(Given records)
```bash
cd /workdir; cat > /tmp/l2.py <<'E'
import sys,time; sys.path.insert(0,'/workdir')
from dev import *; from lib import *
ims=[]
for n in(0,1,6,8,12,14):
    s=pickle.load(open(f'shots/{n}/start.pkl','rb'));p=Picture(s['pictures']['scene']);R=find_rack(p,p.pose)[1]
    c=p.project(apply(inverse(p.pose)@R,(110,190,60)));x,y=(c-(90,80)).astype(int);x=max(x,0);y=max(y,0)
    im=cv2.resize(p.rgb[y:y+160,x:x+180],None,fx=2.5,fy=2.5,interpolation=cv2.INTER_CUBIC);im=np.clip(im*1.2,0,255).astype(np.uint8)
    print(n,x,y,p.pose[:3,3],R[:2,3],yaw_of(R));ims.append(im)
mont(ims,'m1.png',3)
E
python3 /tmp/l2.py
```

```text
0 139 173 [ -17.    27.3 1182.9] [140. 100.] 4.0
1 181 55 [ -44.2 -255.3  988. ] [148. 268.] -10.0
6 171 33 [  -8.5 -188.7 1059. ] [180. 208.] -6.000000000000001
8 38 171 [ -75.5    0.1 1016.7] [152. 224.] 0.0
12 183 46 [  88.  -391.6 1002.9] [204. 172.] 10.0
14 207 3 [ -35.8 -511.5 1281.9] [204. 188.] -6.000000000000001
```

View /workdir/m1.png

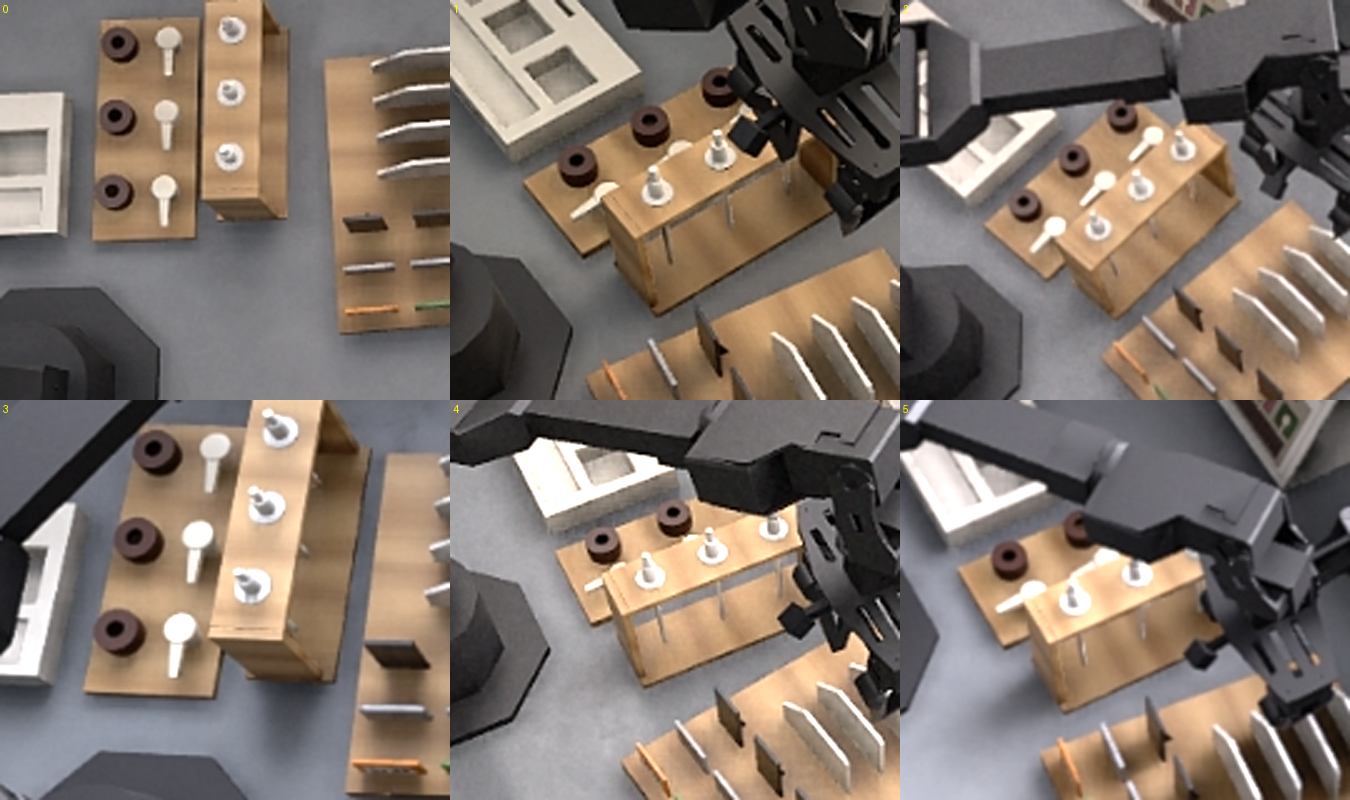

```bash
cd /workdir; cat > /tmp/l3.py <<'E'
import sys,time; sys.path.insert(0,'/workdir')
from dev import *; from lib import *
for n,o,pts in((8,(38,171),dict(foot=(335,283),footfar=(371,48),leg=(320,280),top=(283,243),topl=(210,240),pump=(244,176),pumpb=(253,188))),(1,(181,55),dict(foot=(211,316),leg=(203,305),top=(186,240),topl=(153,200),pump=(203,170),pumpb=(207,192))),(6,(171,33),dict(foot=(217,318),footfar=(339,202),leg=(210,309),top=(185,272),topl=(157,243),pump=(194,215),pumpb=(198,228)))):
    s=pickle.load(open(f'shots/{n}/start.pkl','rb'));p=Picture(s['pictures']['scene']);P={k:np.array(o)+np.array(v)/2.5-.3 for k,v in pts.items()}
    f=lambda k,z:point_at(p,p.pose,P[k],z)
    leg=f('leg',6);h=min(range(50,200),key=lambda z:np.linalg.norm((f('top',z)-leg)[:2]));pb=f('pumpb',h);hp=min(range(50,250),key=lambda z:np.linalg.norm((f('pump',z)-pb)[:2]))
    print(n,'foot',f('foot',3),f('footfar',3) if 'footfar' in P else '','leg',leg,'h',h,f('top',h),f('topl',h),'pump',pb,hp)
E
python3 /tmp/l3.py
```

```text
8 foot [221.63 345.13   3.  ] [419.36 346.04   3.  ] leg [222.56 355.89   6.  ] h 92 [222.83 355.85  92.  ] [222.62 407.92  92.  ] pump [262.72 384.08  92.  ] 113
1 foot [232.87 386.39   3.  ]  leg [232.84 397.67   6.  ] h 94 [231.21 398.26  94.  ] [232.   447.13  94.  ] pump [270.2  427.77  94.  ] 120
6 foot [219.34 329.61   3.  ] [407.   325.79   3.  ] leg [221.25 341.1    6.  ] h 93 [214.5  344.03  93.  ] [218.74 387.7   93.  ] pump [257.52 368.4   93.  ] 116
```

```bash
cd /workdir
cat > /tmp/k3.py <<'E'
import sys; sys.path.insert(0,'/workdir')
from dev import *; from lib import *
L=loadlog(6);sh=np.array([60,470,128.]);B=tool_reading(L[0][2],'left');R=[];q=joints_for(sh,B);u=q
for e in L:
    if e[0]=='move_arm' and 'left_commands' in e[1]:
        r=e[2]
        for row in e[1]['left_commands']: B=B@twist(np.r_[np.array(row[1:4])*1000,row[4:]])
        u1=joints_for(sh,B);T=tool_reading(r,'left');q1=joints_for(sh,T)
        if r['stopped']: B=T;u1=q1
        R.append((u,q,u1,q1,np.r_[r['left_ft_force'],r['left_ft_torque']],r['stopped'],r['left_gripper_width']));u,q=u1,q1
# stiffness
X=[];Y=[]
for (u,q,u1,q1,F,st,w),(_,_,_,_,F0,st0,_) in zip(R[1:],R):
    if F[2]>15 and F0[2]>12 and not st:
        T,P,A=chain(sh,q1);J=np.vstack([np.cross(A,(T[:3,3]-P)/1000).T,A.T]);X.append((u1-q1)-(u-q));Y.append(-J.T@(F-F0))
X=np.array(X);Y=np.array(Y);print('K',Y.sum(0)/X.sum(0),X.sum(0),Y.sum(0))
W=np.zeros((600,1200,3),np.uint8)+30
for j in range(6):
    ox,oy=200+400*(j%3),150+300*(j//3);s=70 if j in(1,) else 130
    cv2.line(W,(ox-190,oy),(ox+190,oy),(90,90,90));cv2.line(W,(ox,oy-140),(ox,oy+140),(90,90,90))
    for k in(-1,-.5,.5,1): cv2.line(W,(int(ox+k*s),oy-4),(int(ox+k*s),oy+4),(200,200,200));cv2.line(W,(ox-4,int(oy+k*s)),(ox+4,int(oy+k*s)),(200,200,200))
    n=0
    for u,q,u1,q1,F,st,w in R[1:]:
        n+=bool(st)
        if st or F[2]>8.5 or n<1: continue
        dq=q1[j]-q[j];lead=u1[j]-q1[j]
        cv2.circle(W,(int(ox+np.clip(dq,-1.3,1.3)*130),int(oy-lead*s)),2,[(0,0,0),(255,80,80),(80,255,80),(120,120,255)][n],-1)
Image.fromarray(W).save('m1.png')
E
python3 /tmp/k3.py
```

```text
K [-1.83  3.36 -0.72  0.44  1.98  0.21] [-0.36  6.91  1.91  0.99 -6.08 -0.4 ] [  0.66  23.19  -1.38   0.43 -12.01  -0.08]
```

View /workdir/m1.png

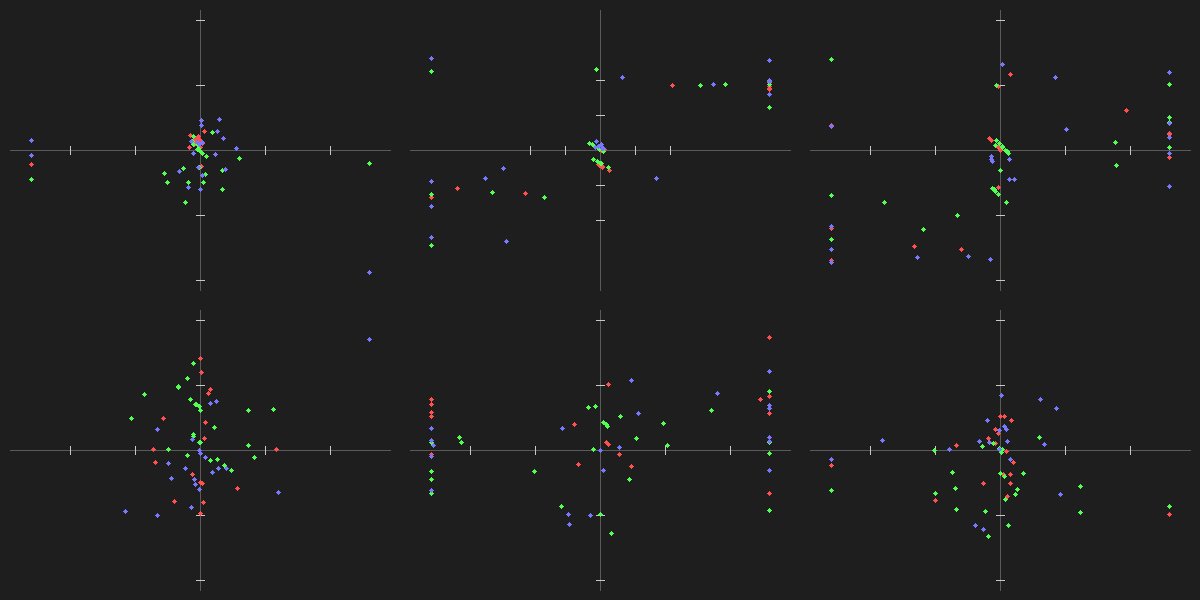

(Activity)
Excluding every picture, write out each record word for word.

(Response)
```bash
cd /workdir; cat > /tmp/l2.py <<'E'
import sys,time; sys.path.insert(0,'/workdir')
from dev import *; from lib import *
ims=[]
for n in(0,1,6,8,12,14):
    s=pickle.load(open(f'shots/{n}/start.pkl','rb'));p=Picture(s['pictures']['scene']);R=find_rack(p,p.pose)[1]
    c=p.project(apply(inverse(p.pose)@R,(110,190,60)));x,y=(c-(90,80)).astype(int);x=max(x,0);y=max(y,0)
    im=cv2.resize(p.rgb[y:y+160,x:x+180],None,fx=2.5,fy=2.5,interpolation=cv2.INTER_CUBIC);im=np.clip(im*1.2,0,255).astype(np.uint8)
    print(n,x,y,p.pose[:3,3],R[:2,3],yaw_of(R));ims.append(im)
mont(ims,'m1.png',3)
E
python3 /tmp/l2.py
```

```text
0 139 173 [ -17.    27.3 1182.9] [140. 100.] 4.0
1 181 55 [ -44.2 -255.3  988. ] [148. 268.] -10.0
6 171 33 [  -8.5 -188.7 1059. ] [180. 208.] -6.000000000000001
8 38 171 [ -75.5    0.1 1016.7] [152. 224.] 0.0
12 183 46 [  88.  -391.6 1002.9] [204. 172.] 10.0
14 207 3 [ -35.8 -511.5 1281.9] [204. 188.] -6.000000000000001
```

View /workdir/m1.png


```bash
cd /workdir; cat > /tmp/l3.py <<'E'
import sys,time; sys.path.insert(0,'/workdir')
from dev import *; from lib import *
for n,o,pts in((8,(38,171),dict(foot=(335,283),footfar=(371,48),leg=(320,280),top=(283,243),topl=(210,240),pump=(244,176),pumpb=(253,188))),(1,(181,55),dict(foot=(211,316),leg=(203,305),top=(186,240),topl=(153,200),pump=(203,170),pumpb=(207,192))),(6,(171,33),dict(foot=(217,318),footfar=(339,202),leg=(210,309),top=(185,272),topl=(157,243),pump=(194,215),pumpb=(198,228)))):
    s=pickle.load(open(f'shots/{n}/start.pkl','rb'));p=Picture(s['pictures']['scene']);P={k:np.array(o)+np.array(v)/2.5-.3 for k,v in pts.items()}
    f=lambda k,z:point_at(p,p.pose,P[k],z)
    leg=f('leg',6);h=min(range(50,200),key=lambda z:np.linalg.norm((f('top',z)-leg)[:2]));pb=f('pumpb',h);hp=min(range(50,250),key=lambda z:np.linalg.norm((f('pump',z)-pb)[:2]))
    print(n,'foot',f('foot',3),f('footfar',3) if 'footfar' in P else '','leg',leg,'h',h,f('top',h),f('topl',h),'pump',pb,hp)
E
python3 /tmp/l3.py
```

```text
8 foot [221.63 345.13   3.  ] [419.36 346.04   3.  ] leg [222.56 355.89   6.  ] h 92 [222.83 355.85  92.  ] [222.62 407.92  92.  ] pump [262.72 384.08  92.  ] 113
1 foot [232.87 386.39   3.  ]  leg [232.84 397.67   6.  ] h 94 [231.21 398.26  94.  ] [232.   447.13  94.  ] pump [270.2  427.77  94.  ] 120
6 foot [219.34 329.61   3.  ] [407.   325.79   3.  ] leg [221.25 341.1    6.  ] h 93 [214.5  344.03  93.  ] [218.74 387.7   93.  ] pump [257.52 368.4   93.  ] 116
```

```bash
cd /workdir
cat > /tmp/k3.py <<'E'
import sys; sys.path.insert(0,'/workdir')
from dev import *; from lib import *
L=loadlog(6);sh=np.array([60,470,128.]);B=tool_reading(L[0][2],'left');R=[];q=joints_for(sh,B);u=q
for e in L:
    if e[0]=='move_arm' and 'left_commands' in e[1]:
        r=e[2]
        for row in e[1]['left_commands']: B=B@twist(np.r_[np.array(row[1:4])*1000,row[4:]])
        u1=joints_for(sh,B);T=tool_reading(r,'left');q1=joints_for(sh,T)
        if r['stopped']: B=T;u1=q1
        R.append((u,q,u1,q1,np.r_[r['left_ft_force'],r['left_ft_torque']],r['stopped'],r['left_gripper_width']));u,q=u1,q1
# stiffness
X=[];Y=[]
for (u,q,u1,q1,F,st,w),(_,_,_,_,F0,st0,_) in zip(R[1:],R):
    if F[2]>15 and F0[2]>12 and not st:
        T,P,A=chain(sh,q1);J=np.vstack([np.cross(A,(T[:3,3]-P)/1000).T,A.T]);X.append((u1-q1)-(u-q));Y.append(-J.T@(F-F0))
X=np.array(X);Y=np.array(Y);print('K',Y.sum(0)/X.sum(0),X.sum(0),Y.sum(0))
W=np.zeros((600,1200,3),np.uint8)+30
for j in range(6):
    ox,oy=200+400*(j%3),150+300*(j//3);s=70 if j in(1,) else 130
    cv2.line(W,(ox-190,oy),(ox+190,oy),(90,90,90));cv2.line(W,(ox,oy-140),(ox,oy+140),(90,90,90))
    for k in(-1,-.5,.5,1): cv2.line(W,(int(ox+k*s),oy-4),(int(ox+k*s),oy+4),(200,200,200));cv2.line(W,(ox-4,int(oy+k*s)),(ox+4,int(oy+k*s)),(200,200,200))
    n=0
    for u,q,u1,q1,F,st,w in R[1:]:
        n+=bool(st)
        if st or F[2]>8.5 or n<1: continue
        dq=q1[j]-q[j];lead=u1[j]-q1[j]
        cv2.circle(W,(int(ox+np.clip(dq,-1.3,1.3)*130),int(oy-lead*s)),2,[(0,0,0),(255,80,80),(80,255,80),(120,120,255)][n],-1)
Image.fromarray(W).save('m1.png')
E
python3 /tmp/k3.py
```

```text
K [-1.83  3.36 -0.72  0.44  1.98  0.21] [-0.36  6.91  1.91  0.99 -6.08 -0.4 ] [  0.66  23.19  -1.38   0.43 -12.01  -0.08]
```

View /workdir/m1.png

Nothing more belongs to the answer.